【プロ野球】楽天・釜田佳直、投手人生のきっかけは斎藤佑樹

  • 谷上史朗●文 text by Tanigami Shiro
  • photo by Nikkan sports

 最後に、田中と斎藤にまつわるエピソードをもうひとつ。夏の甲子園のあと、釜田は進学かプロ志望かで最後まで進路を決めかねていた。「僕らの世代ではナンバーワン」と認めていた日大三高の吉永健太朗が早々に進学の意志を表明したこともあり、「あの吉永でも進学するのなら……」と進学に傾いていた。しかし、大学で過ごす4年間と、プロで過ごす4年間のメリット、デメリットを考えたとき、頭に浮かんだのは中学1年の夏に見た、ふたりのその後だった。

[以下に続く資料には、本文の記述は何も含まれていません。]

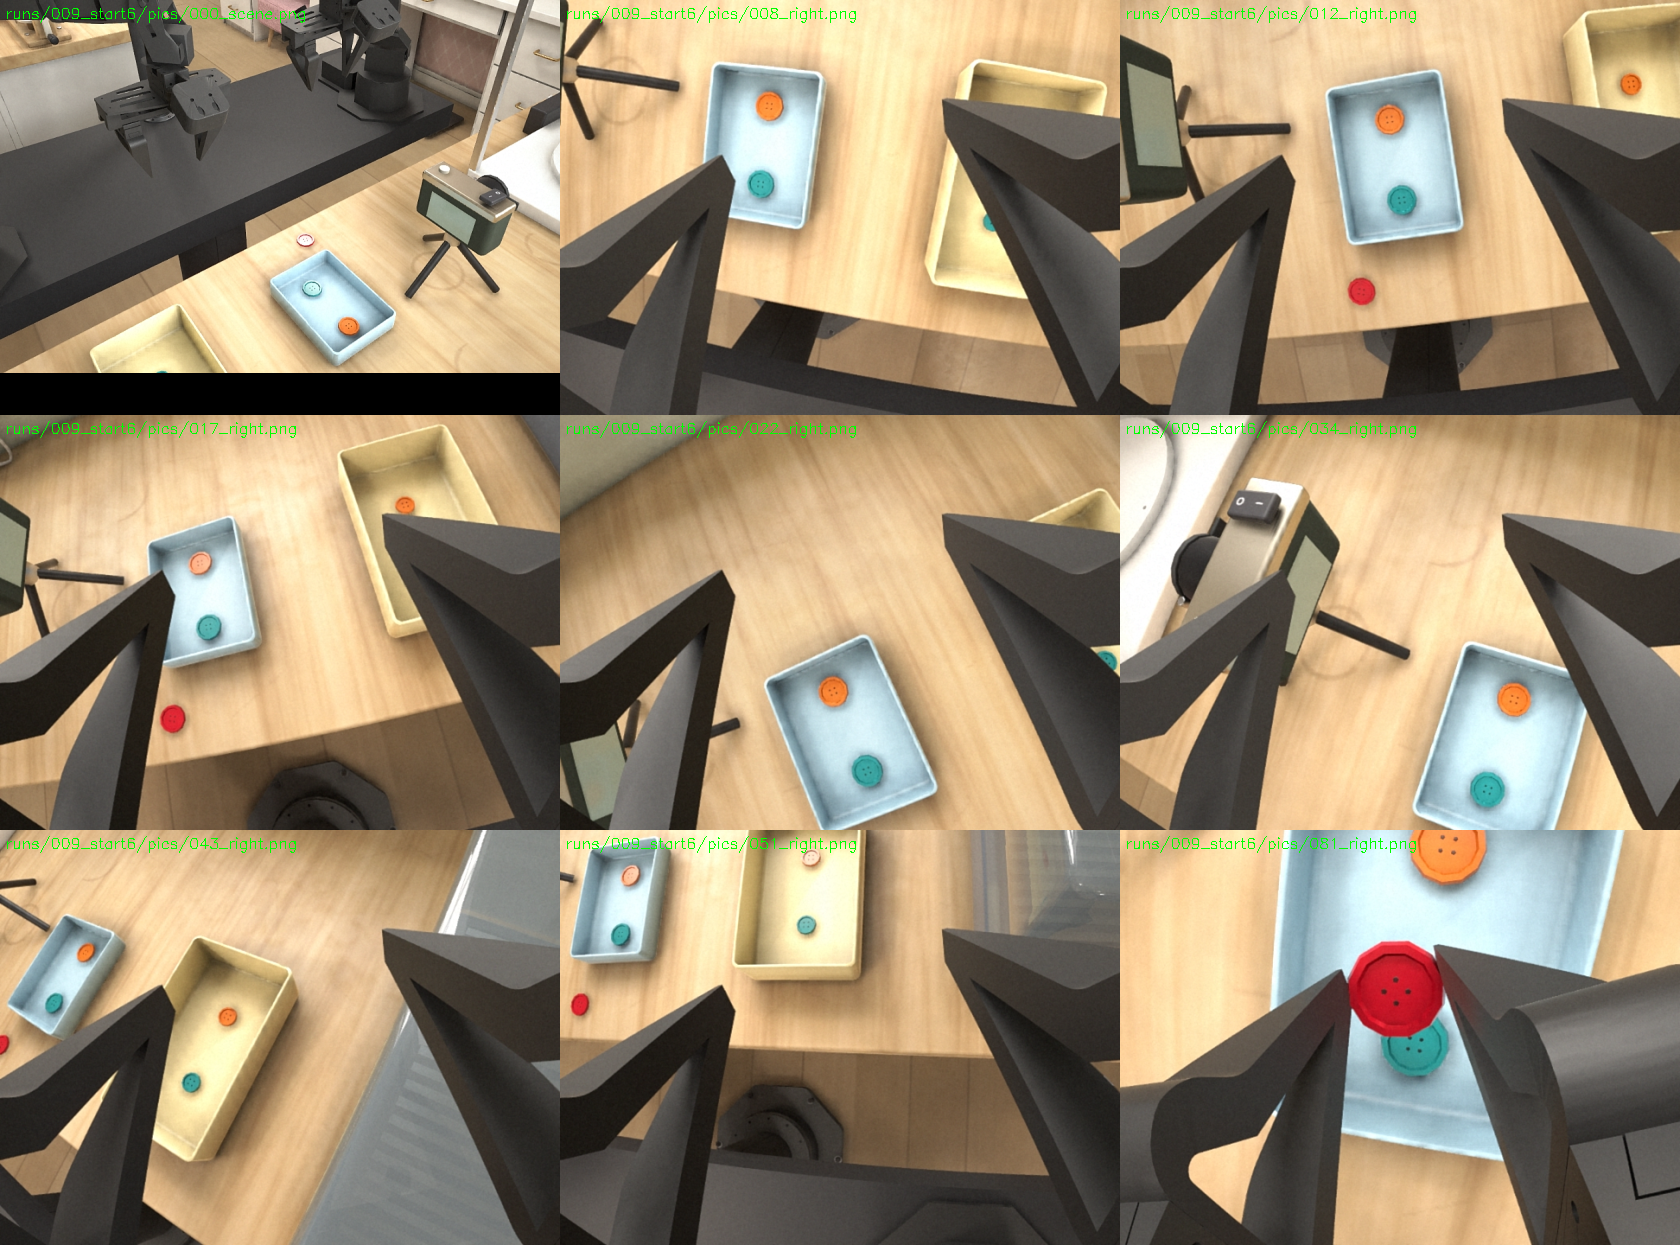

「ちょうど決断に迷っていた時、田中投手と斎藤投手がプロの世界ではじめて投げ合ったんです。田中投手が勝ったんですけど、その試合から、ぼんやりながら答えが見えた気がして……。斎藤投手は今も変わらず好きですけど、その後の活躍やプロでの実績を見たら、田中投手に惹かれますね。1試合で18三振を取ったり……凄すぎます」

 これはプロ志望届けを出した直後に聞いた言葉だが、今やその田中と同じユニフォームを着てマウンドに立つ。初勝利の試合後、星野仙一監督は「(田中)将大みたいに成長してほしい」と期待を込めたあと、四球の走者を残しての降板に「7回までしっかり抑えないといけない」と注文も忘れなかった。これも課題を与える程に成長できる釜田の資質を見抜いてのことだろう。まだ半分以上も残るシーズンを終えた時、経験を力に変えられる男はどこまで大きくなっているのか。そして近い将来を思えば、憧れの田中のライバルになっているかも――そこまで想像させる何とも楽しみなルーキーの登場だ。